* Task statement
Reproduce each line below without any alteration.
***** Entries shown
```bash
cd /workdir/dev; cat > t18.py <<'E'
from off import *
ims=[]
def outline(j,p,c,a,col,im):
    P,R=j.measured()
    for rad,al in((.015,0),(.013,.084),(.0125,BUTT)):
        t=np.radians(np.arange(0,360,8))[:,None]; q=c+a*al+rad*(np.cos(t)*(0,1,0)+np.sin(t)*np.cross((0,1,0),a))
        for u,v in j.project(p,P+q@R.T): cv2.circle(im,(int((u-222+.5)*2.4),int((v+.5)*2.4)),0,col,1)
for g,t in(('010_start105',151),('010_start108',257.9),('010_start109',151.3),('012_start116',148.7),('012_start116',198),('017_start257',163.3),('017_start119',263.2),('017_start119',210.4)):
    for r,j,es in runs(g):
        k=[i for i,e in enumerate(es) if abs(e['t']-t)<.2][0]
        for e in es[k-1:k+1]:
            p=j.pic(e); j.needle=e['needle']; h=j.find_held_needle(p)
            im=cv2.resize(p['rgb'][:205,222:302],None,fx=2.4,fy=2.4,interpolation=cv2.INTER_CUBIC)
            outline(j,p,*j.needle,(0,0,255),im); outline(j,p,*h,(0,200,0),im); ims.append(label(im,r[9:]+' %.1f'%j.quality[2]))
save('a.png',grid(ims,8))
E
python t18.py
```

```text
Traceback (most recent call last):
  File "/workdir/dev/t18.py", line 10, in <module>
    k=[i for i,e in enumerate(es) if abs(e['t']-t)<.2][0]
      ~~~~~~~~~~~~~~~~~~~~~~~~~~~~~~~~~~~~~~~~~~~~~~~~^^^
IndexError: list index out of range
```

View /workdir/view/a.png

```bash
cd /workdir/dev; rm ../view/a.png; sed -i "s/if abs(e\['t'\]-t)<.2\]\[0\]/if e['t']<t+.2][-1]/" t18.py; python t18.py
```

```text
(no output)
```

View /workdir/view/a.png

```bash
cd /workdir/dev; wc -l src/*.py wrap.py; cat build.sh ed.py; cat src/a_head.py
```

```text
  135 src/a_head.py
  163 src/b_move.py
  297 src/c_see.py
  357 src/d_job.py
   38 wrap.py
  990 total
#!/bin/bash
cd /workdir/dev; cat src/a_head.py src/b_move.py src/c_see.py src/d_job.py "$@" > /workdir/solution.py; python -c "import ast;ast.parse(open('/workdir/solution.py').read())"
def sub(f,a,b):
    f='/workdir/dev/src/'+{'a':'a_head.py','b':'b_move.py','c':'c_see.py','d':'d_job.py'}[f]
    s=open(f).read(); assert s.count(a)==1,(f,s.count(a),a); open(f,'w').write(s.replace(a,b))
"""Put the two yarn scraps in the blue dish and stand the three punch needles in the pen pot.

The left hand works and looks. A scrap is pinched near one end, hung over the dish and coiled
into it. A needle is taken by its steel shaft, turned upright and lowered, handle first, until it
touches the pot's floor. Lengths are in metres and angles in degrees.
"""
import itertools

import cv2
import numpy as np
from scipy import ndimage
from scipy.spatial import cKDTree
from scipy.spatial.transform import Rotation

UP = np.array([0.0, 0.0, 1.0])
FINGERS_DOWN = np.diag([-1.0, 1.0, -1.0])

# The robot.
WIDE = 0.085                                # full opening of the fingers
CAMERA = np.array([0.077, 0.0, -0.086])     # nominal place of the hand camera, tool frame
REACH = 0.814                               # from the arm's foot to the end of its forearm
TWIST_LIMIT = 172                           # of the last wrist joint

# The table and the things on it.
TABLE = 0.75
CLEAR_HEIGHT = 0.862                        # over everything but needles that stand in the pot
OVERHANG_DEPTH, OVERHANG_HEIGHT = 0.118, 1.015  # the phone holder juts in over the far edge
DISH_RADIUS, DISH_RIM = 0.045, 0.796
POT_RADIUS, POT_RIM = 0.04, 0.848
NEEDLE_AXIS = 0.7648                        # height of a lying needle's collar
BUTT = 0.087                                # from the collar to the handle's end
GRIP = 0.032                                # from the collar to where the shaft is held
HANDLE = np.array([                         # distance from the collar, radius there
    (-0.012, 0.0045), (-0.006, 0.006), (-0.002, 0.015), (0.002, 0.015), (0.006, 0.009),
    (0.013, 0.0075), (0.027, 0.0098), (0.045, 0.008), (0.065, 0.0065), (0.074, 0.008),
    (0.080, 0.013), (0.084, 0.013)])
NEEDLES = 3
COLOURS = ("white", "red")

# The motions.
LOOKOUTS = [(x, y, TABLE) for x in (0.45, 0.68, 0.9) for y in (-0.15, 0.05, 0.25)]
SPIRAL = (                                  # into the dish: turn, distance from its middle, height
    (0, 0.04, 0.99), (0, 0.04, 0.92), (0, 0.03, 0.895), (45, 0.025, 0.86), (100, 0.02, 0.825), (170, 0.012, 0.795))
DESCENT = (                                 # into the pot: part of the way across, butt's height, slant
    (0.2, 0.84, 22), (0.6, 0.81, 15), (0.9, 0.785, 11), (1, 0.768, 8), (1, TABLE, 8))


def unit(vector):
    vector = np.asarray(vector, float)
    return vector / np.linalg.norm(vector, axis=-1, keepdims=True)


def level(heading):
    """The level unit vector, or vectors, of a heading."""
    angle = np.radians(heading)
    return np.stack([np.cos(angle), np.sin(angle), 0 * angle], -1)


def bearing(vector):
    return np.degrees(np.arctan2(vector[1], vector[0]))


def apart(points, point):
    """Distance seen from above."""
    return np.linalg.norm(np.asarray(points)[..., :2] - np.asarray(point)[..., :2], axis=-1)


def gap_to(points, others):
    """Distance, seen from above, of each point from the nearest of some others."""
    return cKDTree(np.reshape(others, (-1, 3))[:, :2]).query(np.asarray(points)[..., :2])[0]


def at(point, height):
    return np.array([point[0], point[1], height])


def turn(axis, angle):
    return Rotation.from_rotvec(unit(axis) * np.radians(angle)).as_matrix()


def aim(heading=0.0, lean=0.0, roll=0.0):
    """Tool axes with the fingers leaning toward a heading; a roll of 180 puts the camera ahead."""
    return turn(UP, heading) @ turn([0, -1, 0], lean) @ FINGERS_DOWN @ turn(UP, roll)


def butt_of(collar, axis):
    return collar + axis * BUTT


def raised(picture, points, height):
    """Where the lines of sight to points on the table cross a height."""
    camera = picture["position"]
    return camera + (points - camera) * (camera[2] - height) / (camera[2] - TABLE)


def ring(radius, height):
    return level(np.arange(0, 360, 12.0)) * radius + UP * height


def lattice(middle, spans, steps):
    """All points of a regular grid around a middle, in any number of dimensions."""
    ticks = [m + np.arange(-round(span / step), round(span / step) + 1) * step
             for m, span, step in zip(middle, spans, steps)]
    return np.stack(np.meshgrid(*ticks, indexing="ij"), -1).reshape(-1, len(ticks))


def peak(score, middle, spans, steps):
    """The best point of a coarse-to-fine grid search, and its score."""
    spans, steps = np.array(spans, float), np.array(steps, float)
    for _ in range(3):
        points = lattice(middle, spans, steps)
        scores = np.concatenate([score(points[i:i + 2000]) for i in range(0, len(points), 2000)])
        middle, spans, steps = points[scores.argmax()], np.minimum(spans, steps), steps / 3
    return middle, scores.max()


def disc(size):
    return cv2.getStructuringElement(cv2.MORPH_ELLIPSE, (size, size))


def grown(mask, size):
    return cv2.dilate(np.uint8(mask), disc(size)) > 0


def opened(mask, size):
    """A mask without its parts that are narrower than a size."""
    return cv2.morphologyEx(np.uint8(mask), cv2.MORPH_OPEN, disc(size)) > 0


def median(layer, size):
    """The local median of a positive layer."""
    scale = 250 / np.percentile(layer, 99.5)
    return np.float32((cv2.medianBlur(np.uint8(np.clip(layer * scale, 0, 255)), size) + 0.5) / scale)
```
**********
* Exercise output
```bash
cd /workdir/dev; cat > t18.py <<'E'
from off import *
ims=[]
def outline(j,p,c,a,col,im):
    P,R=j.measured()
    for rad,al in((.015,0),(.013,.084),(.0125,BUTT)):
        t=np.radians(np.arange(0,360,8))[:,None]; q=c+a*al+rad*(np.cos(t)*(0,1,0)+np.sin(t)*np.cross((0,1,0),a))
        for u,v in j.project(p,P+q@R.T): cv2.circle(im,(int((u-222+.5)*2.4),int((v+.5)*2.4)),0,col,1)
for g,t in(('010_start105',151),('010_start108',257.9),('010_start109',151.3),('012_start116',148.7),('012_start116',198),('017_start257',163.3),('017_start119',263.2),('017_start119',210.4)):
    for r,j,es in runs(g):
        k=[i for i,e in enumerate(es) if abs(e['t']-t)<.2][0]
        for e in es[k-1:k+1]:
            p=j.pic(e); j.needle=e['needle']; h=j.find_held_needle(p)
            im=cv2.resize(p['rgb'][:205,222:302],None,fx=2.4,fy=2.4,interpolation=cv2.INTER_CUBIC)
            outline(j,p,*j.needle,(0,0,255),im); outline(j,p,*h,(0,200,0),im); ims.append(label(im,r[9:]+' %.1f'%j.quality[2]))
save('a.png',grid(ims,8))
E
python t18.py
```

```text
Traceback (most recent call last):
  File "/workdir/dev/t18.py", line 10, in <module>
    k=[i for i,e in enumerate(es) if abs(e['t']-t)<.2][0]
      ~~~~~~~~~~~~~~~~~~~~~~~~~~~~~~~~~~~~~~~~~~~~~~~~^^^
IndexError: list index out of range
```

View /workdir/view/a.png

```bash
cd /workdir/dev; rm ../view/a.png; sed -i "s/if abs(e\['t'\]-t)<.2\]\[0\]/if e['t']<t+.2][-1]/" t18.py; python t18.py
```

```text
(no output)
```

View /workdir/view/a.png

```bash
cd /workdir/dev; wc -l src/*.py wrap.py; cat build.sh ed.py; cat src/a_head.py
```

```text
  135 src/a_head.py
  163 src/b_move.py
  297 src/c_see.py
  357 src/d_job.py
   38 wrap.py
  990 total
#!/bin/bash
cd /workdir/dev; cat src/a_head.py src/b_move.py src/c_see.py src/d_job.py "$@" > /workdir/solution.py; python -c "import ast;ast.parse(open('/workdir/solution.py').read())"
def sub(f,a,b):
    f='/workdir/dev/src/'+{'a':'a_head.py','b':'b_move.py','c':'c_see.py','d':'d_job.py'}[f]
    s=open(f).read(); assert s.count(a)==1,(f,s.count(a),a); open(f,'w').write(s.replace(a,b))
"""Put the two yarn scraps in the blue dish and stand the three punch needles in the pen pot.

The left hand works and looks. A scrap is pinched near one end, hung over the dish and coiled
into it. A needle is taken by its steel shaft, turned upright and lowered, handle first, until it
touches the pot's floor. Lengths are in metres and angles in degrees.
"""
import itertools

import cv2
import numpy as np
from scipy import ndimage
from scipy.spatial import cKDTree
from scipy.spatial.transform import Rotation

UP = np.array([0.0, 0.0, 1.0])
FINGERS_DOWN = np.diag([-1.0, 1.0, -1.0])

# The robot.
WIDE = 0.085                                # full opening of the fingers
CAMERA = np.array([0.077, 0.0, -0.086])     # nominal place of the hand camera, tool frame
REACH = 0.814                               # from the arm's foot to the end of its forearm
TWIST_LIMIT = 172                           # of the last wrist joint

# The table and the things on it.
TABLE = 0.75
CLEAR_HEIGHT = 0.862                        # over everything but needles that stand in the pot
OVERHANG_DEPTH, OVERHANG_HEIGHT = 0.118, 1.015  # the phone holder juts in over the far edge
DISH_RADIUS, DISH_RIM = 0.045, 0.796
POT_RADIUS, POT_RIM = 0.04, 0.848
NEEDLE_AXIS = 0.7648                        # height of a lying needle's collar
BUTT = 0.087                                # from the collar to the handle's end
GRIP = 0.032                                # from the collar to where the shaft is held
HANDLE = np.array([                         # distance from the collar, radius there
    (-0.012, 0.0045), (-0.006, 0.006), (-0.002, 0.015), (0.002, 0.015), (0.006, 0.009),
    (0.013, 0.0075), (0.027, 0.0098), (0.045, 0.008), (0.065, 0.0065), (0.074, 0.008),
    (0.080, 0.013), (0.084, 0.013)])
NEEDLES = 3
COLOURS = ("white", "red")

# The motions.
LOOKOUTS = [(x, y, TABLE) for x in (0.45, 0.68, 0.9) for y in (-0.15, 0.05, 0.25)]
SPIRAL = (                                  # into the dish: turn, distance from its middle, height
    (0, 0.04, 0.99), (0, 0.04, 0.92), (0, 0.03, 0.895), (45, 0.025, 0.86), (100, 0.02, 0.825), (170, 0.012, 0.795))
DESCENT = (                                 # into the pot: part of the way across, butt's height, slant
    (0.2, 0.84, 22), (0.6, 0.81, 15), (0.9, 0.785, 11), (1, 0.768, 8), (1, TABLE, 8))


def unit(vector):
    vector = np.asarray(vector, float)
    return vector / np.linalg.norm(vector, axis=-1, keepdims=True)


def level(heading):
    """The level unit vector, or vectors, of a heading."""
    angle = np.radians(heading)
    return np.stack([np.cos(angle), np.sin(angle), 0 * angle], -1)


def bearing(vector):
    return np.degrees(np.arctan2(vector[1], vector[0]))


def apart(points, point):
    """Distance seen from above."""
    return np.linalg.norm(np.asarray(points)[..., :2] - np.asarray(point)[..., :2], axis=-1)


def gap_to(points, others):
    """Distance, seen from above, of each point from the nearest of some others."""
    return cKDTree(np.reshape(others, (-1, 3))[:, :2]).query(np.asarray(points)[..., :2])[0]


def at(point, height):
    return np.array([point[0], point[1], height])


def turn(axis, angle):
    return Rotation.from_rotvec(unit(axis) * np.radians(angle)).as_matrix()


def aim(heading=0.0, lean=0.0, roll=0.0):
    """Tool axes with the fingers leaning toward a heading; a roll of 180 puts the camera ahead."""
    return turn(UP, heading) @ turn([0, -1, 0], lean) @ FINGERS_DOWN @ turn(UP, roll)


def butt_of(collar, axis):
    return collar + axis * BUTT


def raised(picture, points, height):
    """Where the lines of sight to points on the table cross a height."""
    camera = picture["position"]
    return camera + (points - camera) * (camera[2] - height) / (camera[2] - TABLE)


def ring(radius, height):
    return level(np.arange(0, 360, 12.0)) * radius + UP * height


def lattice(middle, spans, steps):
    """All points of a regular grid around a middle, in any number of dimensions."""
    ticks = [m + np.arange(-round(span / step), round(span / step) + 1) * step
             for m, span, step in zip(middle, spans, steps)]
    return np.stack(np.meshgrid(*ticks, indexing="ij"), -1).reshape(-1, len(ticks))


def peak(score, middle, spans, steps):
    """The best point of a coarse-to-fine grid search, and its score."""
    spans, steps = np.array(spans, float), np.array(steps, float)
    for _ in range(3):
        points = lattice(middle, spans, steps)
        scores = np.concatenate([score(points[i:i + 2000]) for i in range(0, len(points), 2000)])
        middle, spans, steps = points[scores.argmax()], np.minimum(spans, steps), steps / 3
    return middle, scores.max()


def disc(size):
    return cv2.getStructuringElement(cv2.MORPH_ELLIPSE, (size, size))


def grown(mask, size):
    return cv2.dilate(np.uint8(mask), disc(size)) > 0


def opened(mask, size):
    """A mask without its parts that are narrower than a size."""
    return cv2.morphologyEx(np.uint8(mask), cv2.MORPH_OPEN, disc(size)) > 0


def median(layer, size):
    """The local median of a positive layer."""
    scale = 250 / np.percentile(layer, 99.5)
    return np.float32((cv2.medianBlur(np.uint8(np.clip(layer * scale, 0, 255)), size) + 0.5) / scale)
```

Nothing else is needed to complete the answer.